Nel giorno dell’inizio della sua costruzione, quel 13 agosto del 1961, il mondo era già diviso in blocchi: la famosa Cortina di Ferro che da Stettino, sul Baltico, scendeva verso Trieste – come ebbe a definirla Winston Churchill – era una realtà da più di un decennio.

Il muro però, è il simbolo reale, tangibile, di questa divisione. Di più. Il muro rappresenta perfettamente la distanza ideologica tra due mondi apparentemente incompatibili ma che, nella realtà dei fatti, hanno utilizzato gli stessi sistemi per imporsi nel resto del globo e hanno cercato, per quanto possibile, di combattersi senza intralciarsi troppo in modo diretto, come era nei principi della Conferenza di Yalta.

Quel muro, retoricamente e falsamente definito dall’apparato politico comunista come “muro di protezione antifascista”, in realtà è servito per chiudere, per blindare un confine, non per proteggere chi vi si trovava rinchiuso da un pericolo esterno, ma per intrappolare all’interno un intero popolo: un’enorme recinzione di un campo di concentramento ideologico, culturale, economico, perfino umano.

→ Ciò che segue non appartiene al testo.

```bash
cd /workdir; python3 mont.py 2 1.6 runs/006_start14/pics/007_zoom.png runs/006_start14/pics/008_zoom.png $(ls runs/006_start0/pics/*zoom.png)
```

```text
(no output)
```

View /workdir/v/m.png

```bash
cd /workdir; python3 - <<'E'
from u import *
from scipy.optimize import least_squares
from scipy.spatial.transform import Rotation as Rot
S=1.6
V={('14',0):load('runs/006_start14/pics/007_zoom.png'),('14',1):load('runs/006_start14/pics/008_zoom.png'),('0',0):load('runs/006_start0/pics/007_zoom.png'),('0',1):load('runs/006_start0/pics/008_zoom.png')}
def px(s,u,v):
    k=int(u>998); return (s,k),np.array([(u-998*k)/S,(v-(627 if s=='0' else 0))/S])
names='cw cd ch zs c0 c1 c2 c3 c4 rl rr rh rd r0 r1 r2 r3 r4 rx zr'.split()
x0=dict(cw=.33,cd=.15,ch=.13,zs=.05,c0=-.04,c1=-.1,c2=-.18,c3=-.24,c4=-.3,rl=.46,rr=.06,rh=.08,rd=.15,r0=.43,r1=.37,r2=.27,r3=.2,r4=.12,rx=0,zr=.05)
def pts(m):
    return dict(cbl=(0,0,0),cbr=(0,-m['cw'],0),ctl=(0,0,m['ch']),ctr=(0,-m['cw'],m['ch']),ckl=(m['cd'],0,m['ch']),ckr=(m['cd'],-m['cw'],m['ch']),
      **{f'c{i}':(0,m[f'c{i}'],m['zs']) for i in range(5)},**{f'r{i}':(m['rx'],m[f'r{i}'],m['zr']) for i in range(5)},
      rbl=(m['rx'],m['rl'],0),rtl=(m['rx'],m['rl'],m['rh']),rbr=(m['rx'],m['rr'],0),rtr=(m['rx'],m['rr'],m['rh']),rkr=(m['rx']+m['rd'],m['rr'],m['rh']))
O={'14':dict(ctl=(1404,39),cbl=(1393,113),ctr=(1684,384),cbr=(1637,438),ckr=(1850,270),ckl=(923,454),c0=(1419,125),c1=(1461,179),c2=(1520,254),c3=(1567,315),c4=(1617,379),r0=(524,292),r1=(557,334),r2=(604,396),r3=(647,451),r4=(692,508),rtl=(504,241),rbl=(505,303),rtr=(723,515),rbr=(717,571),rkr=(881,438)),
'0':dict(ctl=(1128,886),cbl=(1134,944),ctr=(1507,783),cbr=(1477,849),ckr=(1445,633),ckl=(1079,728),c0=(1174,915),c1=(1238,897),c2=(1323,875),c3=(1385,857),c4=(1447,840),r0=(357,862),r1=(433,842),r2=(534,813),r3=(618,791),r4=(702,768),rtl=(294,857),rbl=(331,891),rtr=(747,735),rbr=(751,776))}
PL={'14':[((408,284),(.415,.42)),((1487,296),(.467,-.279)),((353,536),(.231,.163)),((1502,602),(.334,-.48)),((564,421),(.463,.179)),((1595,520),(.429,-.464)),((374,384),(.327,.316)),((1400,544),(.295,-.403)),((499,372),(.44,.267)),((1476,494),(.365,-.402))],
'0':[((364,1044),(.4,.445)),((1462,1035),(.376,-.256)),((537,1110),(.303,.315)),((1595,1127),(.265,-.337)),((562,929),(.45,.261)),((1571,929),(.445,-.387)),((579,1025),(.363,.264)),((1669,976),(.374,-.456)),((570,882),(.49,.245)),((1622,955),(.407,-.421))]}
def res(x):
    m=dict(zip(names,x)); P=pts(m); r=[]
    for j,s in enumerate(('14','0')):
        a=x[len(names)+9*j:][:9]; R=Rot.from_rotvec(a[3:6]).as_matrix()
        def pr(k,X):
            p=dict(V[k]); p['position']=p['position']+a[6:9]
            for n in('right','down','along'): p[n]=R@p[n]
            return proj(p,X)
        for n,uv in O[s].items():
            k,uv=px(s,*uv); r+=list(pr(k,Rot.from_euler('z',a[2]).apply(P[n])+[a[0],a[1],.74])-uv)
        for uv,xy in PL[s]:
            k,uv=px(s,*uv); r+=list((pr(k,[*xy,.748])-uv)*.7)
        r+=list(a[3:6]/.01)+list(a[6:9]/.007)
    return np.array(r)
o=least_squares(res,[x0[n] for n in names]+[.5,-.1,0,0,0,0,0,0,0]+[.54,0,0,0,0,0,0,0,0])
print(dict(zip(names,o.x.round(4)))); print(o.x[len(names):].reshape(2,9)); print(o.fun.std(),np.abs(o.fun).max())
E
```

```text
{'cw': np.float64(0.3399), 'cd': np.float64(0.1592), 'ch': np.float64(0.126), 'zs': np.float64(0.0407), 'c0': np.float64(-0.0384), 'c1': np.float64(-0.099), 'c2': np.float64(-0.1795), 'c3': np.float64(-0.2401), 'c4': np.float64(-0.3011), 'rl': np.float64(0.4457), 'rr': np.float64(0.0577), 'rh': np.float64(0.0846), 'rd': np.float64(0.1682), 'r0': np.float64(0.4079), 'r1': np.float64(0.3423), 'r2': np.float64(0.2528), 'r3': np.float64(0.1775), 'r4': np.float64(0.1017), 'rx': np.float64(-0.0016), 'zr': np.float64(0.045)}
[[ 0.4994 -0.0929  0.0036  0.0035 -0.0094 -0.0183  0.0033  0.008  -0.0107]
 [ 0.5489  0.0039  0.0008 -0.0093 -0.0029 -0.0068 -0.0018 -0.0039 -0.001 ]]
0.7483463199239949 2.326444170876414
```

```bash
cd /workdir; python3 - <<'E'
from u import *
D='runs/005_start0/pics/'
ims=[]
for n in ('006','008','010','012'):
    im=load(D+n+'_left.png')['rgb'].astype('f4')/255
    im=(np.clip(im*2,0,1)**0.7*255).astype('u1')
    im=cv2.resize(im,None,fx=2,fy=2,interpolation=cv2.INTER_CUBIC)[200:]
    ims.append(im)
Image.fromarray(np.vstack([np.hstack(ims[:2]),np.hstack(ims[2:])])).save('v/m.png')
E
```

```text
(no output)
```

Il muro, infatti, correva non solo a circondare Berlino Ovest, ma recinzioni, fossati, campi minati, torrette di guardia e bunker erano distribuiti lungo tutto il confine tra la Germania occidentale e quella orientale.

Oggi si ricorda quell’evento epocale che è stato la conseguenza di un processo che era già in atto e che ha portato successivamente alla dissoluzione dell’Unione Sovietica, ed in questo viene ricordato l’allora premier e segretario del Pcus, Mikhail Gorbachev, come artefice di questo cambiamento.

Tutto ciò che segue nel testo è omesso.